A 27-year-old woman in labor was turned away by staff at a referral hospital in Phnom Penh’s Russei Keo district on Tuesday and later gave birth to a baby girl on a small patch of dirt next to the city’s railroad.
Ministry of Health officials on Wednesday expressed regret about the hospital’s behavior and said the midwife responsible for denying treatment had been transferred to another department inside the hospital.
Chea Chet went in to labor in the morning and made her way to Samdech Euv Referral Hospital, where she said a midwife told her that hospital staff were not working.
Heading home through the poor neighborhood that skirts the railroad, Ms. Chet gave birth outdoors without any medical assistance. While both the mother and the baby survived the ordeal and are now recuperating in Calmette Hospital, Ms. Chet and her family on Wednesday condemned the hospital’s actions and claimed they were refused treatment because they are poor.
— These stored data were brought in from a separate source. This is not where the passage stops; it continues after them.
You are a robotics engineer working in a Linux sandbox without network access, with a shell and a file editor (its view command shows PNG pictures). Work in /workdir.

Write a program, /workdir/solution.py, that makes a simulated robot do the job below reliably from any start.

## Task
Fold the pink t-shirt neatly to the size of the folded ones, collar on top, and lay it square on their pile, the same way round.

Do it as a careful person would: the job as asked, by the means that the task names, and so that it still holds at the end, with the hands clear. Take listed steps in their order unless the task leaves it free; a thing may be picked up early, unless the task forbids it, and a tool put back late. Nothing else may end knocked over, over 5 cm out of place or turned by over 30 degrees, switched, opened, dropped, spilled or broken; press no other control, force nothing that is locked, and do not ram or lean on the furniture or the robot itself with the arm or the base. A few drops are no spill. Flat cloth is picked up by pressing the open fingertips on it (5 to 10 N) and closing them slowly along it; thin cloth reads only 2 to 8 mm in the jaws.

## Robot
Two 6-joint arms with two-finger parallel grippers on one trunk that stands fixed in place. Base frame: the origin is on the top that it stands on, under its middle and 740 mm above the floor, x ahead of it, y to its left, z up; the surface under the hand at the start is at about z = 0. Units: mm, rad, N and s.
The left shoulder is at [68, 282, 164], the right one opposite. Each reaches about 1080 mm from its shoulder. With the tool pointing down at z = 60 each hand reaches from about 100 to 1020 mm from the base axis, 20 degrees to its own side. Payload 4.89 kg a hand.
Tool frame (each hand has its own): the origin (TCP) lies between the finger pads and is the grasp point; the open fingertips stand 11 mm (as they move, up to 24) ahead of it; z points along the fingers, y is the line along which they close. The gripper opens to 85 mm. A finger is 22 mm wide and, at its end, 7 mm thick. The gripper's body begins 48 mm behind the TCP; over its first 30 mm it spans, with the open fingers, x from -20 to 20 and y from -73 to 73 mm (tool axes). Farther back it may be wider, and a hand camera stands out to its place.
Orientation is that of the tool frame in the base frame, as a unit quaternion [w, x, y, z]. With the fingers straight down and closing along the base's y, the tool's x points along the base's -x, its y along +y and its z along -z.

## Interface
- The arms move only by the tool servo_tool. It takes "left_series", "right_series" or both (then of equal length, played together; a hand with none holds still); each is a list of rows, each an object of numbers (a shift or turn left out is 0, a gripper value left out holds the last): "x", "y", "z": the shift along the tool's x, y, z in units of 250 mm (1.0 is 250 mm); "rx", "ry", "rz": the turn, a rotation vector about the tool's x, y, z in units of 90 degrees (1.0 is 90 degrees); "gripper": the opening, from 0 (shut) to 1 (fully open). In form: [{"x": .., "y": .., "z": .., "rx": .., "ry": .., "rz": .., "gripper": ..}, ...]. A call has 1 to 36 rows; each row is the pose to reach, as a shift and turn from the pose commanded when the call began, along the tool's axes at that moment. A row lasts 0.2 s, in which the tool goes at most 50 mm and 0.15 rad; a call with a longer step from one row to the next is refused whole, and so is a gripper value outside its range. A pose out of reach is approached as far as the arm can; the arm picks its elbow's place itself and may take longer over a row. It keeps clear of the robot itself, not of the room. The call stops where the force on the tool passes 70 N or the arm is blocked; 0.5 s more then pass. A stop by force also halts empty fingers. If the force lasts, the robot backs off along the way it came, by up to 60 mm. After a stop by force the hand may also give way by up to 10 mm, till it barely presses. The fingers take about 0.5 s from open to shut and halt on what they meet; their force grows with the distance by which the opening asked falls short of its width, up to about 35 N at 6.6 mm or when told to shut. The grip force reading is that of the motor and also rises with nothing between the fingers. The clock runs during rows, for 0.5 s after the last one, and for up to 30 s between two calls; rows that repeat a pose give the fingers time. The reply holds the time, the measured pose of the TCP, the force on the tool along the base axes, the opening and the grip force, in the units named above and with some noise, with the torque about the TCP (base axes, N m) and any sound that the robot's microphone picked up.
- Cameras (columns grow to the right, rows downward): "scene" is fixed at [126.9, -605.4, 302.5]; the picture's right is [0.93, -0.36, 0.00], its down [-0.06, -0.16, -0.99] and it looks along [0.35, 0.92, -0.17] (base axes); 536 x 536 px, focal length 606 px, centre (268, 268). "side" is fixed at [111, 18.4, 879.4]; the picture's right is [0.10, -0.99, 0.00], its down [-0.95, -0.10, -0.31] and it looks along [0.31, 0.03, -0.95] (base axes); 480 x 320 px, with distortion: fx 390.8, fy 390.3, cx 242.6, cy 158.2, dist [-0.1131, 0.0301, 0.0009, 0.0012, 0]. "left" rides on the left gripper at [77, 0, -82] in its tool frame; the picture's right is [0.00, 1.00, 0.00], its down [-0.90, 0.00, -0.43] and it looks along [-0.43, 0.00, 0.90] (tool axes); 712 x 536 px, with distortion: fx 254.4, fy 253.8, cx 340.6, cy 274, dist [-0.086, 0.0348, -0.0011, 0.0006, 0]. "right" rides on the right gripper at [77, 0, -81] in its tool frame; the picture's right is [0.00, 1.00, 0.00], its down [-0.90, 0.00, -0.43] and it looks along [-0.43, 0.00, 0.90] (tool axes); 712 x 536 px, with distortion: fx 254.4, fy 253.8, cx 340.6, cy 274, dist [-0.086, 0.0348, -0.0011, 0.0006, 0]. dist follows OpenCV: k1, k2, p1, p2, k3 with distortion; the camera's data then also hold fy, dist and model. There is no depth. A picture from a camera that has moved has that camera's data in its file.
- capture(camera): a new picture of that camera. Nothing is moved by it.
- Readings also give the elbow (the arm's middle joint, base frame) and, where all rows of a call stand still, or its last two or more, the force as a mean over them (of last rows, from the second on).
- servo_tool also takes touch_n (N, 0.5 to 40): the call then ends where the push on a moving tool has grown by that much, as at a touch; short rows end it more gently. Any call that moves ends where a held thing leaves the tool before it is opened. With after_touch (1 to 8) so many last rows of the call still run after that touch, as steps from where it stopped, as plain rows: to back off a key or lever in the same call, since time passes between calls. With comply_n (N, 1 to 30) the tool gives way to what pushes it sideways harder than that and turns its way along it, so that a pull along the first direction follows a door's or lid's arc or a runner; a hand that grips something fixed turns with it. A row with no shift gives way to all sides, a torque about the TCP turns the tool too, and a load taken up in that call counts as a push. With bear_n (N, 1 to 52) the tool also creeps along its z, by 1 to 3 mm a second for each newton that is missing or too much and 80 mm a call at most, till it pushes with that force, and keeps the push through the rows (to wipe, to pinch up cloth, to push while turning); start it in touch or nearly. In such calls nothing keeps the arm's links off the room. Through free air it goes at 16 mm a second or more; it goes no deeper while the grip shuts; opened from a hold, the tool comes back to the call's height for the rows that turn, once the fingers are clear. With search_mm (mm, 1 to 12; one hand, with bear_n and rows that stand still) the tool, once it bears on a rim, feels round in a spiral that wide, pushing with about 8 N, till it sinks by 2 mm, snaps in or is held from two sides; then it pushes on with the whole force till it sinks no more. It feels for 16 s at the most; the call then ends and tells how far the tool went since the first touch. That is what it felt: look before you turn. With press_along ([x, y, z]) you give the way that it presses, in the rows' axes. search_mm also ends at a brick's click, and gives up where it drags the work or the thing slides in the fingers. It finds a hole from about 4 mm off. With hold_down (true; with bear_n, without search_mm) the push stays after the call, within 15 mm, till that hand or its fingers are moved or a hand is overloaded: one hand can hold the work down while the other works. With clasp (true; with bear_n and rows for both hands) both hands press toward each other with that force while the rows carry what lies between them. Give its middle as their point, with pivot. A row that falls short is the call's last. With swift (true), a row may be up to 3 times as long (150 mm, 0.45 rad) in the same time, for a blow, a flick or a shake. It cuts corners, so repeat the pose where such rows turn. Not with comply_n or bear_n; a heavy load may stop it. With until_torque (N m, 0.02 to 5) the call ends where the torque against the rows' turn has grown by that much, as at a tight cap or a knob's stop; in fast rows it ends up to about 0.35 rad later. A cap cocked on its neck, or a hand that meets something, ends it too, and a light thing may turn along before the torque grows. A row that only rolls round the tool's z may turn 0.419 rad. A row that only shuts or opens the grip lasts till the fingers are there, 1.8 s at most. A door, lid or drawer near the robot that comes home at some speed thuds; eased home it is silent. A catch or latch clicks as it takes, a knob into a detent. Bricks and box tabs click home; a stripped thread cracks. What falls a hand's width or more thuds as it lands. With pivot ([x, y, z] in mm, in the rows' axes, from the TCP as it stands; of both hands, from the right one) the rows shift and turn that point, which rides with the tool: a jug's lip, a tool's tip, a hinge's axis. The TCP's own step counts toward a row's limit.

With her newborn baby nestled in colorful fleece blankets by her bedside, Ms. Chet was all smiles as she received visits from health officials and family.
“I haven’t decided what her name is yet. She weighs 2.2 kilograms,” she said. “I am very happy and I feel so lucky that she is healthy.”
But her 78-year-old grandmother, Chea Noeun, who was with Ms. Chet when she was turned away, gave a more harrowing account of the baby’s birth.
Ms. Chet went into labor on Tuesday morning in Kilometr Pram Muoy commune while her husband was at work, and Ms. Noeun took her to the referral hospital by motorbike.
“But the midwife there rejected admitting her. They told us that all doctors and midwives were not working that day,” said Ms. Noeun, adding that she had borrowed 20,000 riel, about $5, from their neighbors to pay the hospital bill.
“She started to give birth around 11:40 a.m. as we were driving on a motorbike on our way back home, and so we had to deliver the baby along the railway tracks,” Ms. Noeun said. “I was the one who cut the umbilical cord.”
As news of her incredible delivery spread, local broadcaster ABC radio station called Calmette Hospital to send an ambulance for Ms. Chet and her newborn daughter, Ms. Noeun said.
“I request to doctors to please don’t discriminate and hate on the poor people, and please help us so that we don’t suffer,” she said.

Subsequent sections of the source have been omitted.